Можно было, конечно, проводить аналогии: мы потеряли Янека, Барыцкий потерял Болека. Но у тех конфликт обыкновенный, житейский, поправимый, — так думает теперь Зарыхта. И вдобавок чувство стыда. Досадно признаться самому себе, что известие о том, якобы у Барыцкого испортились отношения с сыном, доставило Зарыхте почти удовлетворение. Значит, не только я…
— Это нормально, — преуменьшала Ханна. — Молодой мужчина созревает, бунтуя против отца.
— Я, вероятно, был ненормальный…
— Ты в его возрасте бунтовал иначе. Что же касается Янека, то, знаешь ли, было бы лучше, если бы он получил зарубежную командировку. Некоторое время поживет вдали от нас. Вдали от Польши. Соскучится…
И он помог Янеку выхлопотать эту командировку.
Зарыхта вздыхает и возвращается к мыслям о Барыцком. Во всей их совместной послевоенной истории лишь однажды Барыцкий был на щите. Лишь однажды пришлось его выручать. Зарыхта пережил как раз свой политический триумф: год назад вышел из тюрьмы, реабилитированный, окруженный всеобщим восхищением. Говорили так, чтобы доходило до его ушей: ну и характер у мужика! Он был теперь новым великим человеком, обрел силу, жил так, словно жить предстояло сто лет, и, по своему обыкновению, упивался работой.
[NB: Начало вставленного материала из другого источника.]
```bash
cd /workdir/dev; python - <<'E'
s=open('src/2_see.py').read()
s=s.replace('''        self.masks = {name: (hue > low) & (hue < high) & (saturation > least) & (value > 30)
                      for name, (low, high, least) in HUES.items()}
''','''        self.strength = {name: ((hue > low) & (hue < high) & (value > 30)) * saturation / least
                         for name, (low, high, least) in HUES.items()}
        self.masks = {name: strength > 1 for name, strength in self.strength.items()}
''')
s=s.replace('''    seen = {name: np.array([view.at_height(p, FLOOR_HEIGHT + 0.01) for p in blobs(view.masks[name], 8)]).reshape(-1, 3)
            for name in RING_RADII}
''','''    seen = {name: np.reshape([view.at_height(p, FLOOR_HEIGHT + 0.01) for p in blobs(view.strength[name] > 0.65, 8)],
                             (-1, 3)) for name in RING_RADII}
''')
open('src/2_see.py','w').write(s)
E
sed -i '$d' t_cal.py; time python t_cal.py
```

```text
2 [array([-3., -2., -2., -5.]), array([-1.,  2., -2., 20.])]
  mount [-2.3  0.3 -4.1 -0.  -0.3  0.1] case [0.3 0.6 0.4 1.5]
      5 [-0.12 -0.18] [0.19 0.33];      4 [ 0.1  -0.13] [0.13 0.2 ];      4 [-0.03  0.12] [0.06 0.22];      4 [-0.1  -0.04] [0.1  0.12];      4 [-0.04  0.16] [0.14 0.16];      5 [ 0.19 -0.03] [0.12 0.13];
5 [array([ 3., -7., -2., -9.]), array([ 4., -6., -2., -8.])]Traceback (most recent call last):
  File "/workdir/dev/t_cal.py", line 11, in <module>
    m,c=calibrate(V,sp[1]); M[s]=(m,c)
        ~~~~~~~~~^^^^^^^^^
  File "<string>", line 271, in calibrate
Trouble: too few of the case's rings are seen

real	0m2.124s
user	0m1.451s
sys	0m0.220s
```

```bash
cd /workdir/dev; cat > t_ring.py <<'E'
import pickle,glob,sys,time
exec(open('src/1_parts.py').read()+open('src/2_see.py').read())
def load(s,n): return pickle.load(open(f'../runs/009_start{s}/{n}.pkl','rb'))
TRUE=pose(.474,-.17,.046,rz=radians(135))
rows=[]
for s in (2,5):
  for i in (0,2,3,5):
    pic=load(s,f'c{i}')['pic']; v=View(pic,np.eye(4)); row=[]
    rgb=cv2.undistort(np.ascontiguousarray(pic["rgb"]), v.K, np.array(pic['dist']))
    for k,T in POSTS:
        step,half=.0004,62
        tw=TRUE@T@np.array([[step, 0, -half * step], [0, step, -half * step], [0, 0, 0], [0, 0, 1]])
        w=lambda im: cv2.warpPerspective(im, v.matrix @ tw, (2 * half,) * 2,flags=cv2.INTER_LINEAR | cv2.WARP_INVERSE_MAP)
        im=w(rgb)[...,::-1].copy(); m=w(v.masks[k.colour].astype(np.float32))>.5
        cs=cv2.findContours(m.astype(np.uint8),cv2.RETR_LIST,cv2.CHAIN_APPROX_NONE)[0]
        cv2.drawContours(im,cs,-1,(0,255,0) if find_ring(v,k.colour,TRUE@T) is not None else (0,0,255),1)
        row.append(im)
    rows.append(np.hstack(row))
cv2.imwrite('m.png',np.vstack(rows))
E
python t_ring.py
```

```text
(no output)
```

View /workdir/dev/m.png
Как-то в здании Центрального Комитета Кароль увидал знакомую фигуру. Это был Барыцкий. Он шел согбенный, не отрывая взгляда от красного половика.
Там, в этом коридоре, со скрипящим половиком из копры под ногами, и осенью за стеклянной стеной, именно там решилась их судьба.
Барыцкий разминулся с ним, не узнал его, погруженный в свои мысли, Зарыхте пришлось окликнуть его:
— Янек! Погоди! — Тот остановился. Поздоровались без особой сердечности, и Зарыхта тут же догадался, что у Барыцкого неприятности.
Это был критический момент: все могло кончиться обменом репликами. Обернуться еще одной слинявшей экс-дружбой.
— Как дела? — спросил Зарыхта.
— Так себе. А что у вас?
— По-старому. Ты в Варшаве? Я потерял тебя из виду.
— Да, — сказал Барыцкий.
Постояли молча. Зарыхта всматривался в столь хорошо знакомое лицо. Ханна о Барыцком говорила плохо: изворотливый, карьерист, человек, не заслуживающий доверия. С годами мнение это становилось все резче и однозначней. После ареста Кароля Барыцкий не подавал признаков жизни. Боялся, — так утверждала Ханна. — Поэтому избегал твоего дома. Отплатил тебе за твою дружбу. Так ли было действительно? — думал Зарыхта. — Можно ли вообще отплатить за дружбу? И неужели страх имеет такую власть над людьми?